You can't force a bank to respond to your offer in a very short time frame, or in any time frame at all, for that matter. I once sold a bank-owned property in a transaction where the time frame between when we submitted an offer and when we received the signed acceptance back from the bank was nine weeks.

But what your daughter and future son-in-law can do is go into these transactions with the lessons they've learned thus far.

Whatever it is that caused them to be interested in this property at this point in time could very well be inspiring other buyers to make an offer at the same exact time. So, even when their agent is told that there are no other offers at the time they make theirs, they need to do several things.

First, they need to enlist their agent to stay in very close contact with the listing agent -- as often as two or three times a day is not overkill -- once their offer is submitted.

Your daughter's agent should not only be calling the listing agent frequently to check and see whether other offers have come in -- they should also be asking the listing agent upfront to notify them if additional offers come in. That way, your daughter and her fiancé may at least get the chance to try to compete with the other offers.
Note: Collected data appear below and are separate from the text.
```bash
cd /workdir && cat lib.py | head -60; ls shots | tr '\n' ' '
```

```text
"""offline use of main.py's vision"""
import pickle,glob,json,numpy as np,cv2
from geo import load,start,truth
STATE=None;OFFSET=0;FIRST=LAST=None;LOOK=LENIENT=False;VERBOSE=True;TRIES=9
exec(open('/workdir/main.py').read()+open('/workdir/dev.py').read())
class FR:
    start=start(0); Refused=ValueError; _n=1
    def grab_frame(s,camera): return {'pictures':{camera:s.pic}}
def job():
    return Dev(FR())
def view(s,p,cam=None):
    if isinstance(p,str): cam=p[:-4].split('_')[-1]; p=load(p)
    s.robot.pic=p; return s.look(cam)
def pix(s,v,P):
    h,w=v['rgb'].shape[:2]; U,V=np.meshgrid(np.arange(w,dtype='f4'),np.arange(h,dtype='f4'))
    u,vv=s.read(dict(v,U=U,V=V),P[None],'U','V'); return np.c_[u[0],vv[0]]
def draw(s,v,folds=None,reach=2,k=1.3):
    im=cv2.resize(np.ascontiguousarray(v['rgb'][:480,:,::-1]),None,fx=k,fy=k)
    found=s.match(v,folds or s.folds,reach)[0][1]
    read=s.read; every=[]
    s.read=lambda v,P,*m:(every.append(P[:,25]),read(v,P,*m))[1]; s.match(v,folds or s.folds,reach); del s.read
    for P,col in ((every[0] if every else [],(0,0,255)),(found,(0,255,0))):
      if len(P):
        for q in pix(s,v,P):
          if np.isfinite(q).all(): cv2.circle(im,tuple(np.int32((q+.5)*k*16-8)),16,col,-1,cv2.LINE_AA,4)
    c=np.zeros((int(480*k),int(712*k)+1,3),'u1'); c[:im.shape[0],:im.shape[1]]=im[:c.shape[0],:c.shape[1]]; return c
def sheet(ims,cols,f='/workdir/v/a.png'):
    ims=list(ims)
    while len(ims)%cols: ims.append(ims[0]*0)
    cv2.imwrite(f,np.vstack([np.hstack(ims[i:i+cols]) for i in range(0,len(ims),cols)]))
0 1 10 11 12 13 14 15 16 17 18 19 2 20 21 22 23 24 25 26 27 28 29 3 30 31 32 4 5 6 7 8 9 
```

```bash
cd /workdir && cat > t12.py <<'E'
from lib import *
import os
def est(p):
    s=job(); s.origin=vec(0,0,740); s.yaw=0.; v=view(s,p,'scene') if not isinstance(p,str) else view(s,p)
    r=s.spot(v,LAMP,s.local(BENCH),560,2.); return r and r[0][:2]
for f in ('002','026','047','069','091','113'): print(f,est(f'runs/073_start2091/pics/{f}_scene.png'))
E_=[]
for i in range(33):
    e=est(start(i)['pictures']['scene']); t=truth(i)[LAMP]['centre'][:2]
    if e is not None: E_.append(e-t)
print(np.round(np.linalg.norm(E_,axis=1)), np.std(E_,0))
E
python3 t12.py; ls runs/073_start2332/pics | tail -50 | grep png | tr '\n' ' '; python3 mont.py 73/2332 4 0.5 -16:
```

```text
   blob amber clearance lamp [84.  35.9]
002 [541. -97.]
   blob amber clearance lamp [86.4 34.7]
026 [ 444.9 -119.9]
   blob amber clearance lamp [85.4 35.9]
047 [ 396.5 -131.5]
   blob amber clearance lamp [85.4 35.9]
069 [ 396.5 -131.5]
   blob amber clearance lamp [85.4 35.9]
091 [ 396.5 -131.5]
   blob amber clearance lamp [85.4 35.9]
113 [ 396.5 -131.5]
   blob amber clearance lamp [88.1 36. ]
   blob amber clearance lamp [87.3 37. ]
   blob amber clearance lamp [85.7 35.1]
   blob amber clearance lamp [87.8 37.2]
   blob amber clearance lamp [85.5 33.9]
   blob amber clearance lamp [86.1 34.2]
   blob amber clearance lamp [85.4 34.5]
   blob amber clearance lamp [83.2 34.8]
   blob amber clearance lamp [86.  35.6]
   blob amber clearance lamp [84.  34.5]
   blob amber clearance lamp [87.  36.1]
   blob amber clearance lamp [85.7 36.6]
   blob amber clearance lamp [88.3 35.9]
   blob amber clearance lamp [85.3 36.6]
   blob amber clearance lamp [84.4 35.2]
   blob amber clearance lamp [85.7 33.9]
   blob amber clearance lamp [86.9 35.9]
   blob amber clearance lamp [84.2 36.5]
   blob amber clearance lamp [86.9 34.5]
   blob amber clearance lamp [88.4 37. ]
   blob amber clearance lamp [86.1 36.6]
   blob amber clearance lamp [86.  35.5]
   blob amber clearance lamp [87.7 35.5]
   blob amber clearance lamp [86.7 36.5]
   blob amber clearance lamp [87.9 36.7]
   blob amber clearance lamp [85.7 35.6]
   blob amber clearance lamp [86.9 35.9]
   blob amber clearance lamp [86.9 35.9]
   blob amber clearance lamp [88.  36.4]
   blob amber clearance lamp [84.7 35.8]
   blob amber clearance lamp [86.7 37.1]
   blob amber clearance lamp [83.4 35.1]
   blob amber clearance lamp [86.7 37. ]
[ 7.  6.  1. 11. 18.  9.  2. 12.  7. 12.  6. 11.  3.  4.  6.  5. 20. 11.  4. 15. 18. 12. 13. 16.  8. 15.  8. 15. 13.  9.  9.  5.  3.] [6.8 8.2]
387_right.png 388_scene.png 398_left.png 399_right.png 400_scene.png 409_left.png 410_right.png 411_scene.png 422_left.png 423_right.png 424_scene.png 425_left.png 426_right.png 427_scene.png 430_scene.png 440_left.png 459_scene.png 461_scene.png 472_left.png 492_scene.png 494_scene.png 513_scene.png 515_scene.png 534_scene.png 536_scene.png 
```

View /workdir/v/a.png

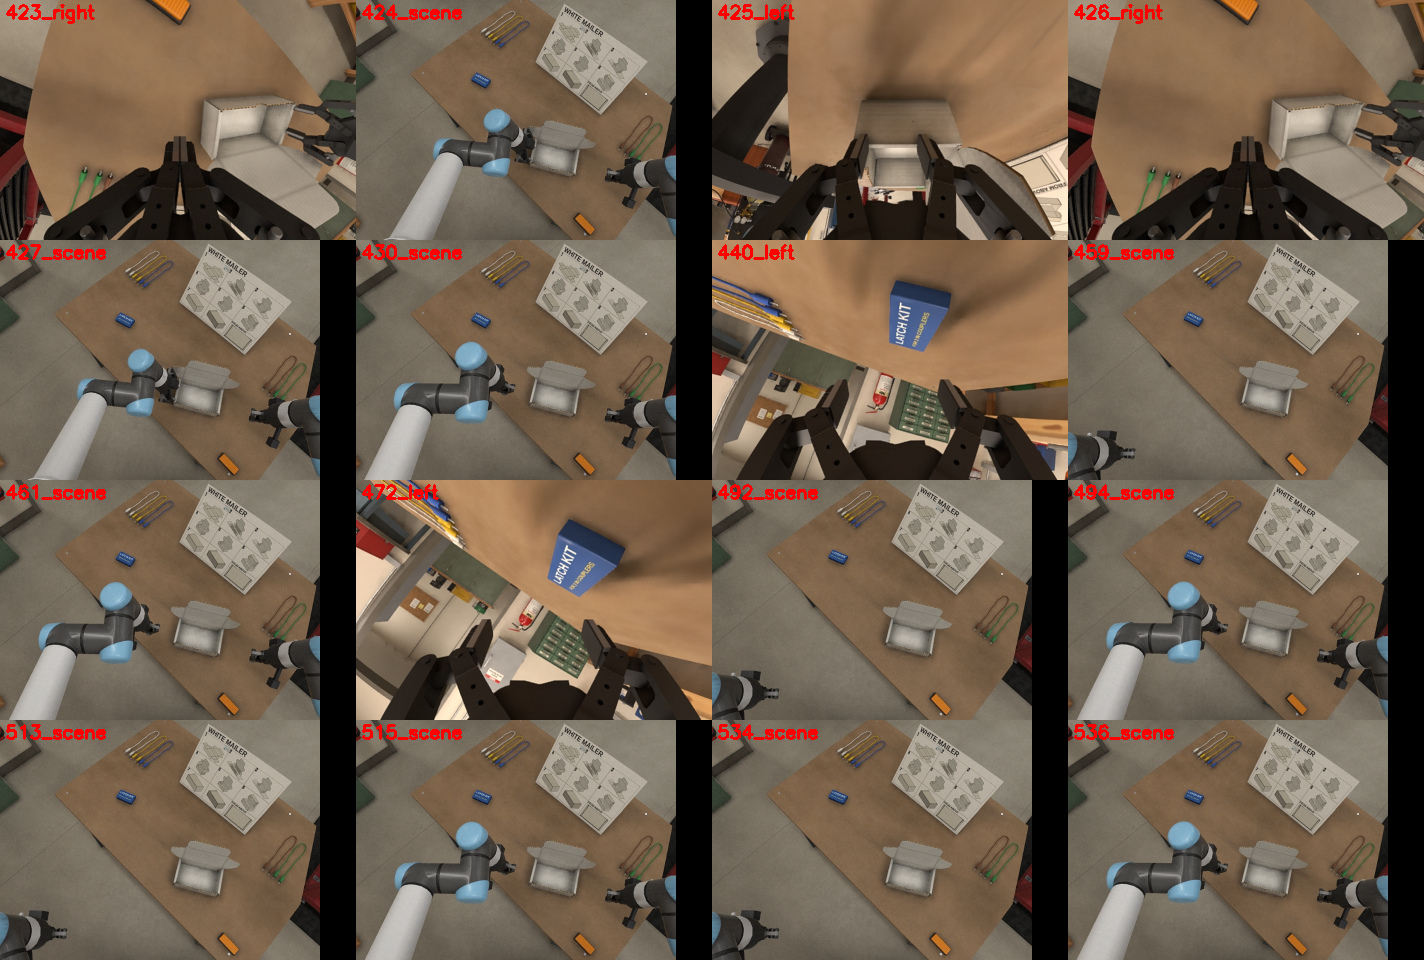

Additionally, your daughter should consider changing her approach to formulating the price she offers for a home. She will have a better shot at getting a home if she offers a price more in line with the recent sales in the area, versus just offering something below or even at whatever the list price is on the assumption that she has no competition.

Every time she wants to make an offer, she and her mate should sit down with her agent and get an analysis of the recent sales of similar properties in the area. If she's making an offer on a bank-owned property, she should look at those sorts of sales. It's critical that she not only look at the recent comps' list price, or sale price, but their list-price-to-sale-price ratio.

For example, if a home's list price is $100,000 and it sells for $110,000, the list-price-to-sale-price ratio is 110 percent.

From what you've said, it seems that it's pretty common for these homes to sell over asking. If she can work with her agent to determine how much, on average, over asking these homes typically sell for, then she can apply that ratio to the list price of the home for which she wants to place an offer.